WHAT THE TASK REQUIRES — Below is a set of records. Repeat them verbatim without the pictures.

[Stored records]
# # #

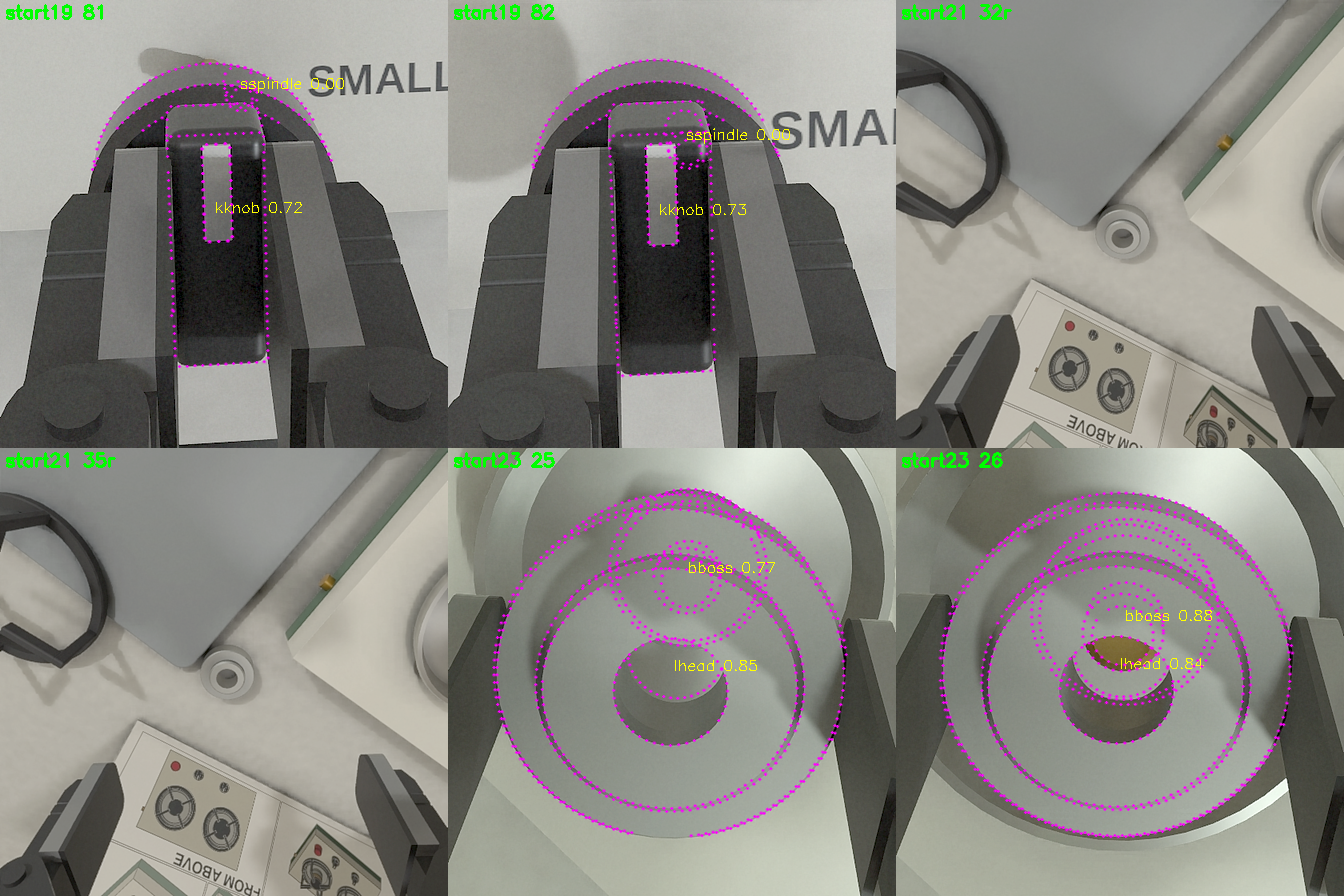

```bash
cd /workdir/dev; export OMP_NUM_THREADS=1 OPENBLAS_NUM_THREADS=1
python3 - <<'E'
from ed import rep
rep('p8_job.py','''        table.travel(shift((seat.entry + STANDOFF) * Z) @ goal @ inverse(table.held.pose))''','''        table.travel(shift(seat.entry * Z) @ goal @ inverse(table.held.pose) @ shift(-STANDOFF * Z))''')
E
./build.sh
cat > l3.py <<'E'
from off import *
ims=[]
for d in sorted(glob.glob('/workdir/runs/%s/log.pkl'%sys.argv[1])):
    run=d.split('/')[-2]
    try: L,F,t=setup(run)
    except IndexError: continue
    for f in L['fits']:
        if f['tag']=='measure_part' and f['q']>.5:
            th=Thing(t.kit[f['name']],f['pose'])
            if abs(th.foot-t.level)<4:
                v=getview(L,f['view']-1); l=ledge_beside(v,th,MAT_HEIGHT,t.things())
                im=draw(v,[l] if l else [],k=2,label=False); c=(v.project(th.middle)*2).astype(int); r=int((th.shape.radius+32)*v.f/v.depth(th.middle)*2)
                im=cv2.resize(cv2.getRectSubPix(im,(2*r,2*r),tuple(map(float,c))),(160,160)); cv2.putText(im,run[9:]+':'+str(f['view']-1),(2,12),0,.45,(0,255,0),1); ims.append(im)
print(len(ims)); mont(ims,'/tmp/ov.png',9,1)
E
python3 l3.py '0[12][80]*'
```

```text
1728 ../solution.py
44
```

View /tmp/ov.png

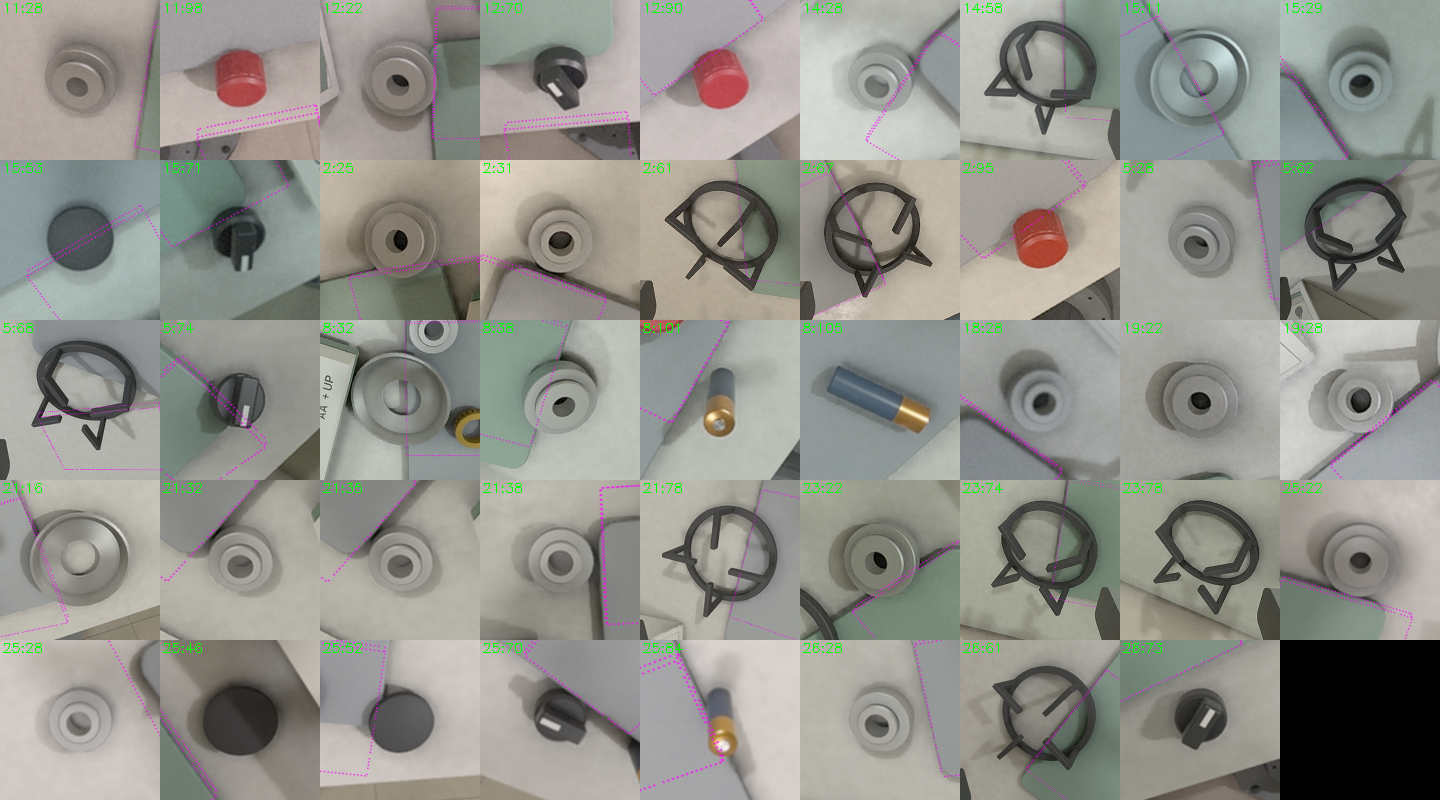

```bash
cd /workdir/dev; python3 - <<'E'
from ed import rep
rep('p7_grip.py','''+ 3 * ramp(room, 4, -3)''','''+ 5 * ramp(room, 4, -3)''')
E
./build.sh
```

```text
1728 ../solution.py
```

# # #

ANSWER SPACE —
```bash
cd /workdir/dev; export OMP_NUM_THREADS=1 OPENBLAS_NUM_THREADS=1
python3 - <<'E'
from ed import rep
rep('p8_job.py','''        table.travel(shift((seat.entry + STANDOFF) * Z) @ goal @ inverse(table.held.pose))''','''        table.travel(shift(seat.entry * Z) @ goal @ inverse(table.held.pose) @ shift(-STANDOFF * Z))''')
E
./build.sh
cat > l3.py <<'E'
from off import *
ims=[]
for d in sorted(glob.glob('/workdir/runs/%s/log.pkl'%sys.argv[1])):
    run=d.split('/')[-2]
    try: L,F,t=setup(run)
    except IndexError: continue
    for f in L['fits']:
        if f['tag']=='measure_part' and f['q']>.5:
            th=Thing(t.kit[f['name']],f['pose'])
            if abs(th.foot-t.level)<4:
                v=getview(L,f['view']-1); l=ledge_beside(v,th,MAT_HEIGHT,t.things())
                im=draw(v,[l] if l else [],k=2,label=False); c=(v.project(th.middle)*2).astype(int); r=int((th.shape.radius+32)*v.f/v.depth(th.middle)*2)
                im=cv2.resize(cv2.getRectSubPix(im,(2*r,2*r),tuple(map(float,c))),(160,160)); cv2.putText(im,run[9:]+':'+str(f['view']-1),(2,12),0,.45,(0,255,0),1); ims.append(im)
print(len(ims)); mont(ims,'/tmp/ov.png',9,1)
E
python3 l3.py '0[12][80]*'
```

```text
1728 ../solution.py
44
```

View /tmp/ov.png


```bash
cd /workdir/dev; python3 - <<'E'
from ed import rep
rep('p7_grip.py','''+ 3 * ramp(room, 4, -3)''','''+ 5 * ramp(room, 4, -3)''')
E
./build.sh
```

```text
1728 ../solution.py
```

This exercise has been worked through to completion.